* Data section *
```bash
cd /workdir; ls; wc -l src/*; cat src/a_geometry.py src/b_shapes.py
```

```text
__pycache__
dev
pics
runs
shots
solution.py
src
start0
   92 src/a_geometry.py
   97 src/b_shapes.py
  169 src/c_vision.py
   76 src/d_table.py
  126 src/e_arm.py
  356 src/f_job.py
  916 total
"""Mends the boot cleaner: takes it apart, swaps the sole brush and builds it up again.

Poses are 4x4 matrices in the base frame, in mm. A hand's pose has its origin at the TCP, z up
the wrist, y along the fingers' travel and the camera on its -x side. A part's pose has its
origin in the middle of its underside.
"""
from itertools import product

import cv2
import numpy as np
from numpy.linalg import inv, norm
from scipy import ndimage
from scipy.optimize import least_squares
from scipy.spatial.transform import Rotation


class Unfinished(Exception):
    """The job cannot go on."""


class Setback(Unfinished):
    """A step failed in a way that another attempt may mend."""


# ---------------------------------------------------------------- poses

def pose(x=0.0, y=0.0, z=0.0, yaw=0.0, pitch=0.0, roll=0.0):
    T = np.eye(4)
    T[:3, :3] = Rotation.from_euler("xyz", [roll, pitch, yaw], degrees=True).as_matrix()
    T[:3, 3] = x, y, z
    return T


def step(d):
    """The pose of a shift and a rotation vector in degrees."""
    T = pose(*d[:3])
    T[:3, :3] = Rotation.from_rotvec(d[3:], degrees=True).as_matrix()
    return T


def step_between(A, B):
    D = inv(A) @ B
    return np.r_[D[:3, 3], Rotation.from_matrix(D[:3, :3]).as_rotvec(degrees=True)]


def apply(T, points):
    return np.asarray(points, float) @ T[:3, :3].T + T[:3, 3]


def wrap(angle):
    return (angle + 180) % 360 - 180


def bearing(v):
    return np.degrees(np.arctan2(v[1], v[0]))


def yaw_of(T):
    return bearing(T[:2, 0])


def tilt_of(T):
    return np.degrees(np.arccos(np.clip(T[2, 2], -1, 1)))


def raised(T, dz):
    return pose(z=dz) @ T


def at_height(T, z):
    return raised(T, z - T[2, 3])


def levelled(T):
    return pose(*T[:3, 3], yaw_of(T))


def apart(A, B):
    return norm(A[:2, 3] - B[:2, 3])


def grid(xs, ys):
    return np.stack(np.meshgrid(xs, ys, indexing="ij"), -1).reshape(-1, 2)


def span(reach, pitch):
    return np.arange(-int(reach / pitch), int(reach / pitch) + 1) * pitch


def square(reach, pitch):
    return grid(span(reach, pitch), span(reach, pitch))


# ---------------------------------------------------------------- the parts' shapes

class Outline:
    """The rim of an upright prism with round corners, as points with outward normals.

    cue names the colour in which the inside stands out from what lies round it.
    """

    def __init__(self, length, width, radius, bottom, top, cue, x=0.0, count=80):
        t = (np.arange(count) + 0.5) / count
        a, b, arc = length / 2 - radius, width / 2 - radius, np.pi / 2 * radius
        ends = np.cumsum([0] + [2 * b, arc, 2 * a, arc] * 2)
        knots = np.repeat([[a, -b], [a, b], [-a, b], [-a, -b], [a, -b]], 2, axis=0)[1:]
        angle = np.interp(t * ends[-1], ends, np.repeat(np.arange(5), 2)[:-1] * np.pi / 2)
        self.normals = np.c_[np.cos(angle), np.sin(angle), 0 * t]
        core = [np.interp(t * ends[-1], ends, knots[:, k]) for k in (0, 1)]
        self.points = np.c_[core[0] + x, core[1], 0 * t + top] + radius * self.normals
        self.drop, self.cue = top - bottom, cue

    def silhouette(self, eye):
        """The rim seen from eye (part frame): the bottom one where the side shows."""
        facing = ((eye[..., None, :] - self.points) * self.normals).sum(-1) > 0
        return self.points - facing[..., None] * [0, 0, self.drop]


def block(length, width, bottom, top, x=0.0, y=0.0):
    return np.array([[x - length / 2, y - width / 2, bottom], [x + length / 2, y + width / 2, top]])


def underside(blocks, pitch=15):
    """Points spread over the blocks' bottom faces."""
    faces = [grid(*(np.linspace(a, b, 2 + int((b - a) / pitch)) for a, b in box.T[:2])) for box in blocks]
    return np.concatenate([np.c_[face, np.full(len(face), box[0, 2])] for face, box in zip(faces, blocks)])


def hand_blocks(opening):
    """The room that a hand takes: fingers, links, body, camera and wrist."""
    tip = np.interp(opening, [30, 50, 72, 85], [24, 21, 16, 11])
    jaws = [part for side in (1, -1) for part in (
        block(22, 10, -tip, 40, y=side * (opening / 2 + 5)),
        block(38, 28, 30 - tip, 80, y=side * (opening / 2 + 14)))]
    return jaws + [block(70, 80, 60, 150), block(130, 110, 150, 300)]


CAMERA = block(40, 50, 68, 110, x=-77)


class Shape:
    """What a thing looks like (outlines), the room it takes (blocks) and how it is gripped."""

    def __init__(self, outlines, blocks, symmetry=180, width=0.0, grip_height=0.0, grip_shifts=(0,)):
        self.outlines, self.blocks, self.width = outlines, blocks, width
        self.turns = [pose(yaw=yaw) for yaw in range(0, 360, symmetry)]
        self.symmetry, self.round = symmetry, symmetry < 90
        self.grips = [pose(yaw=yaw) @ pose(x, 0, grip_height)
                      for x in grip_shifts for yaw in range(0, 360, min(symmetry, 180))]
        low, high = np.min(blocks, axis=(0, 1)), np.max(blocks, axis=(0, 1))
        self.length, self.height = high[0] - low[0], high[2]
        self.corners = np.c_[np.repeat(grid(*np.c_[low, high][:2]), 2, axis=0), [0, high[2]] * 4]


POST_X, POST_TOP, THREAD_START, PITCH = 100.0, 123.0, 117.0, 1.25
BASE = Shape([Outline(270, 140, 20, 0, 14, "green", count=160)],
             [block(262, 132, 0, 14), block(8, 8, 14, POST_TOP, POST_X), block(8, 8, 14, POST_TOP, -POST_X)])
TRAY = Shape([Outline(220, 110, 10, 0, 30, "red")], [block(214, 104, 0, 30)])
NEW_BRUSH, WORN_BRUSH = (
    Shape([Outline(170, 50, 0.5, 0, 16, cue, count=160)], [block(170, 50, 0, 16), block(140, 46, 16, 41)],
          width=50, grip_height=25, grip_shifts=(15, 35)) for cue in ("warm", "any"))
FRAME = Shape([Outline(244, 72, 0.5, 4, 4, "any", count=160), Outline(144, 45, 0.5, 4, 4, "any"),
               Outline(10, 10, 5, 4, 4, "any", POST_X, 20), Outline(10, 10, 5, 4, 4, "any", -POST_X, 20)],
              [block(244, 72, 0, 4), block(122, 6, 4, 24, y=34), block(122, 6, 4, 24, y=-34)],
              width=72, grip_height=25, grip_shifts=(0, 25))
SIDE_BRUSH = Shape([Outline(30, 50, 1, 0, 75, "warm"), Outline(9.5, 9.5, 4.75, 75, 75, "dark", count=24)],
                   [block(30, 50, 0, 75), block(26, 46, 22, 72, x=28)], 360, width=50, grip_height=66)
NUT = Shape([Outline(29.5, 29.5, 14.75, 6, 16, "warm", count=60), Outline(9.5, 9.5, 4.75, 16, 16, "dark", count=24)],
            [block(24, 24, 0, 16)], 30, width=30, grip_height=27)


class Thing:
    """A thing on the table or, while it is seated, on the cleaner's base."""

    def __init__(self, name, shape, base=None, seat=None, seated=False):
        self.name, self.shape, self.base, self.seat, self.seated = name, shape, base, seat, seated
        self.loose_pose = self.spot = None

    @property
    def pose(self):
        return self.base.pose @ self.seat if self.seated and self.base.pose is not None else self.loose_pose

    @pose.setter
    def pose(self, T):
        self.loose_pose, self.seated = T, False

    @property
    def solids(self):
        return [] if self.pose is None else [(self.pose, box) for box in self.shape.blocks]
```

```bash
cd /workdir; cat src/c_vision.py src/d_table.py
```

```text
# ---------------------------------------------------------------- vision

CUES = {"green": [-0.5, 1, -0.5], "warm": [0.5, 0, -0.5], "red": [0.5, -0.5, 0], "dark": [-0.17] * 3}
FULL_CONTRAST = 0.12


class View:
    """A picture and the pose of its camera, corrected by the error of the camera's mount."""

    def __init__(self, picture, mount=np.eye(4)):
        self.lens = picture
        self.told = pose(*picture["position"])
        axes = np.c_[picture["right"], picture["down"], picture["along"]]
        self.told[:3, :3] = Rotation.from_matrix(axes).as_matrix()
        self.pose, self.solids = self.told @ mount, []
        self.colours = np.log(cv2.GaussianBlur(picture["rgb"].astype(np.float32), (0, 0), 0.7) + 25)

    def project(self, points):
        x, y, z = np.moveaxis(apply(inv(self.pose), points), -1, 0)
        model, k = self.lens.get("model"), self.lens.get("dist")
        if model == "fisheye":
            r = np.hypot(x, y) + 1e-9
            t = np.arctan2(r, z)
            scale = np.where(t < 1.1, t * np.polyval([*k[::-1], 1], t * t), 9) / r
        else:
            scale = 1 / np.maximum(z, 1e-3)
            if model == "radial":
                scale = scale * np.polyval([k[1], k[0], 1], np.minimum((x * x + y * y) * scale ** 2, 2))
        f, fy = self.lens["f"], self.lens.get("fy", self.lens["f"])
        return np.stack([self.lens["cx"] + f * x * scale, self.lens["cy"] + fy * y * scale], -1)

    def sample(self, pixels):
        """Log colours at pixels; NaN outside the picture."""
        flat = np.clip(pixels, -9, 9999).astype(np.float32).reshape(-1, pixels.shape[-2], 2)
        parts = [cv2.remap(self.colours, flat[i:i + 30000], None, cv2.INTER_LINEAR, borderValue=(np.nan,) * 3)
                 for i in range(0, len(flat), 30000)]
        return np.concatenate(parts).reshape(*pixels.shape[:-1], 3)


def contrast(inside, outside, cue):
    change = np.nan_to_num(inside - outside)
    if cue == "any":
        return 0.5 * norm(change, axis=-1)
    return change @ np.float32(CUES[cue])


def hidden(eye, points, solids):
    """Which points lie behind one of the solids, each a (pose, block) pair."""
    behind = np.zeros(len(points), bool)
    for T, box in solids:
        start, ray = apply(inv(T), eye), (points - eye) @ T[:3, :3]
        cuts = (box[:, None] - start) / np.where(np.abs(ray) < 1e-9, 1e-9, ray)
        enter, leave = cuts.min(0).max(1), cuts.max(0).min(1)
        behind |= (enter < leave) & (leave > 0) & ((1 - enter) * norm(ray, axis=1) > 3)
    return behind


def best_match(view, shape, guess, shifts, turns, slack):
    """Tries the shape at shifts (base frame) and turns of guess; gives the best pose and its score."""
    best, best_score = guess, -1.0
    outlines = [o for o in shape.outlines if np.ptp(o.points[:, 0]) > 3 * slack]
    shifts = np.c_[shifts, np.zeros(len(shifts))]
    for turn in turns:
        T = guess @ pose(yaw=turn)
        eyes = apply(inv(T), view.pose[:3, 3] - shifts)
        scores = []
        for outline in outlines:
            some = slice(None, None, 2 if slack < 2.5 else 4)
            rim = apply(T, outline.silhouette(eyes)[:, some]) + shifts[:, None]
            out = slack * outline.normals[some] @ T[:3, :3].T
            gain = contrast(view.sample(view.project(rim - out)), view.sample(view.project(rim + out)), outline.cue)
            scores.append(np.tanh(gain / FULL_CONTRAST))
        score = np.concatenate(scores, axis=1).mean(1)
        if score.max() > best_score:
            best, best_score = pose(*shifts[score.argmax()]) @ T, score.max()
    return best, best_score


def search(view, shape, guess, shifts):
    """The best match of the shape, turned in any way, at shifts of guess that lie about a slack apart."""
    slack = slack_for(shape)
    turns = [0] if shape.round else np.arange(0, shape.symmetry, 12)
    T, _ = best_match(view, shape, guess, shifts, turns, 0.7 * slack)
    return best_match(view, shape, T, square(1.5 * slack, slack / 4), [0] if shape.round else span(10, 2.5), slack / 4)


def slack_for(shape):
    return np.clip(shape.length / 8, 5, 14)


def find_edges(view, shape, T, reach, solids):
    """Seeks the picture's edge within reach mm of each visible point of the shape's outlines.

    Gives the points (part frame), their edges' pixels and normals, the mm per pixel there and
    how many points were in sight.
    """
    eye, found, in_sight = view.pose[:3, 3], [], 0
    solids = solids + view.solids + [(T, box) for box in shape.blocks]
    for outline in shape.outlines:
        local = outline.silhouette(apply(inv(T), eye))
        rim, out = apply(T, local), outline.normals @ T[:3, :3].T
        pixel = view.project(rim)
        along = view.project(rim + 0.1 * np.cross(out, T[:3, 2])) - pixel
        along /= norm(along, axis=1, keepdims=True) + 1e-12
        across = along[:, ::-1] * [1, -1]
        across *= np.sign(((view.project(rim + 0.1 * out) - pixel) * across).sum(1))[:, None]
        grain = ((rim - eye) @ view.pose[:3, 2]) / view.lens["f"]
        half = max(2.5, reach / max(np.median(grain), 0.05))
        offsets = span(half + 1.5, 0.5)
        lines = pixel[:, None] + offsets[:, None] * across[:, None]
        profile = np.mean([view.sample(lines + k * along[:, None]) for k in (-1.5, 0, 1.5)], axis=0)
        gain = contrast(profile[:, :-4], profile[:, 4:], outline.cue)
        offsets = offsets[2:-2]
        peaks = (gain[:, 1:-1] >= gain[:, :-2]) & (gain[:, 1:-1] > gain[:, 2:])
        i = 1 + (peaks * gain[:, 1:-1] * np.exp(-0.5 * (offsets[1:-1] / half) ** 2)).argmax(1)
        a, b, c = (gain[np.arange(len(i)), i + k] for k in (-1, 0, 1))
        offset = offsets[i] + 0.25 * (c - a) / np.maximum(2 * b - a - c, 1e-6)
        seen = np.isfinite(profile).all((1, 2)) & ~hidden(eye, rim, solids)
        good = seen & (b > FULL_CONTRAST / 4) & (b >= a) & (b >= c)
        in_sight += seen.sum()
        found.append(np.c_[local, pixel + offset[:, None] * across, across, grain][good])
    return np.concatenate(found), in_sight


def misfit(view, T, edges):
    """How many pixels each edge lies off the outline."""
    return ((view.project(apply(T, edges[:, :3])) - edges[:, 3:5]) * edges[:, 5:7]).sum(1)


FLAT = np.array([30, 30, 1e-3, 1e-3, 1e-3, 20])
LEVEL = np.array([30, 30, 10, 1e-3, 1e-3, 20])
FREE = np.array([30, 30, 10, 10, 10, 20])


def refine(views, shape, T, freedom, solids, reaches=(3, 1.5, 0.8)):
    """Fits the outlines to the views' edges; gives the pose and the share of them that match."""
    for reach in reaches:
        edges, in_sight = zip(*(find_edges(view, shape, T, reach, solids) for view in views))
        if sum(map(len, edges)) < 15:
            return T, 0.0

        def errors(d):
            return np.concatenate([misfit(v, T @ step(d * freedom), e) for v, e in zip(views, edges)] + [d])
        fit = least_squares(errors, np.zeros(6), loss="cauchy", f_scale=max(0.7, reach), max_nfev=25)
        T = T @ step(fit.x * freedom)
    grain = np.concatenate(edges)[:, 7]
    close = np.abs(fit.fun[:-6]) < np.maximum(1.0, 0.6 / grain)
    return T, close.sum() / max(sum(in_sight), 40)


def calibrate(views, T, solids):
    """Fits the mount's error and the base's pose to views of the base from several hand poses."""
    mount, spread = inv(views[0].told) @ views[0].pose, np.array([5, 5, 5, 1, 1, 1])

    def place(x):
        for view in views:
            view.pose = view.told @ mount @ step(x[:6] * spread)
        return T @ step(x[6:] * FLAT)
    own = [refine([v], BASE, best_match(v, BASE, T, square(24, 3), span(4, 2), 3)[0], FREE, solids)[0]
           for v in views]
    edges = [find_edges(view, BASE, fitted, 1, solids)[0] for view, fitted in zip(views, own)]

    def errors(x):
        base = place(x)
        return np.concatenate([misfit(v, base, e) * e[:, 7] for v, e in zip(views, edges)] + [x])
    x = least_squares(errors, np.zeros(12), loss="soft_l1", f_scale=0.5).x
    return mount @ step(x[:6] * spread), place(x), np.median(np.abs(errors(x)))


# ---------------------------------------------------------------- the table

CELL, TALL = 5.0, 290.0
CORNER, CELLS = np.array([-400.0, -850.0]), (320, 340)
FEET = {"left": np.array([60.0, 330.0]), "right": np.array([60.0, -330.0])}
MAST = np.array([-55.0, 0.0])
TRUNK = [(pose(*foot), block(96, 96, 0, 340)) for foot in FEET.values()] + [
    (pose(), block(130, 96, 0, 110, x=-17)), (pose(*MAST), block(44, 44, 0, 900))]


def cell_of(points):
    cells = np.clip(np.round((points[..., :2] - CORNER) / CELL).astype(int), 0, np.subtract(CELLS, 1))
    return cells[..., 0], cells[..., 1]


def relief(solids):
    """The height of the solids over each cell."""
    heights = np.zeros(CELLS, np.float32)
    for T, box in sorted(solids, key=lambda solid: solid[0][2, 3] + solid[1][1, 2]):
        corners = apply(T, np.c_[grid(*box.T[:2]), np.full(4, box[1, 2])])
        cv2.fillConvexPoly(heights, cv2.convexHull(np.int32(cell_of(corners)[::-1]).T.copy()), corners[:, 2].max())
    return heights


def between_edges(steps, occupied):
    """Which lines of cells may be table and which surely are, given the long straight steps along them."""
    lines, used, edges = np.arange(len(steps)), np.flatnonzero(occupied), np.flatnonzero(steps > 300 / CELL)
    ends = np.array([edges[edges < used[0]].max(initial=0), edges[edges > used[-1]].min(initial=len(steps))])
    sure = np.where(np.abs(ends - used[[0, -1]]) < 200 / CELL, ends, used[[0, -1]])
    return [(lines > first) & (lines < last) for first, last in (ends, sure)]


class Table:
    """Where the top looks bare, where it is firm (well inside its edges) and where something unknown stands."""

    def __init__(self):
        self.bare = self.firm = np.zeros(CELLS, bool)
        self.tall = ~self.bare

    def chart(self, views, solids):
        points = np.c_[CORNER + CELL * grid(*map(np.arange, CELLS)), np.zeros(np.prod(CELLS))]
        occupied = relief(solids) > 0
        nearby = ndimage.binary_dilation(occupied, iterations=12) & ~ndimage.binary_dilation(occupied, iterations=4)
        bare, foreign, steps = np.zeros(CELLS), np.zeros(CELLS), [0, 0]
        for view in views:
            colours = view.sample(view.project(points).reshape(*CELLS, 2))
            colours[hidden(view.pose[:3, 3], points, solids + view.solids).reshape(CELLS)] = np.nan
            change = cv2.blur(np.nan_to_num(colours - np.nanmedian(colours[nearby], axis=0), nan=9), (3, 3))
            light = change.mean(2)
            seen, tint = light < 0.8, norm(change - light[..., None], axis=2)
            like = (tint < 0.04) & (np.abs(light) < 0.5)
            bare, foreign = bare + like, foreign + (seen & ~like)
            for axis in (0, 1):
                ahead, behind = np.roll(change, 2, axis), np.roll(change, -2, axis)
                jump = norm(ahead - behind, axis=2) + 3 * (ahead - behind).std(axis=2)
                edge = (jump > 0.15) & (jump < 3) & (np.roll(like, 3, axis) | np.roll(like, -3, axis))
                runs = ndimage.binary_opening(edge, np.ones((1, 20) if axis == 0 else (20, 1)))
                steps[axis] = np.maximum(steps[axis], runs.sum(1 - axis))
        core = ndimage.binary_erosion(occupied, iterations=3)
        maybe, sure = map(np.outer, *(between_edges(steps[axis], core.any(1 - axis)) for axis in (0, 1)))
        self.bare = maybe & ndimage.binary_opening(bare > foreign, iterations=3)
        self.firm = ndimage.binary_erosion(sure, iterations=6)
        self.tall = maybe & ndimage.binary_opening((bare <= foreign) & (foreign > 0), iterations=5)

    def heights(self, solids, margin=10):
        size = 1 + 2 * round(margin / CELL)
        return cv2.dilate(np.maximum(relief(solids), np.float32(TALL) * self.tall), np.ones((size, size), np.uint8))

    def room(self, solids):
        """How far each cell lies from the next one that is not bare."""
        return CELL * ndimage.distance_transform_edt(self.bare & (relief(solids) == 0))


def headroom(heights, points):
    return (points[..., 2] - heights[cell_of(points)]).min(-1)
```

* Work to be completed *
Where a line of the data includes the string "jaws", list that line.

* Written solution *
    jaws = [part for side in (1, -1) for part in (
    return jaws + [block(70, 80, 60, 150), block(130, 110, 150, 300)]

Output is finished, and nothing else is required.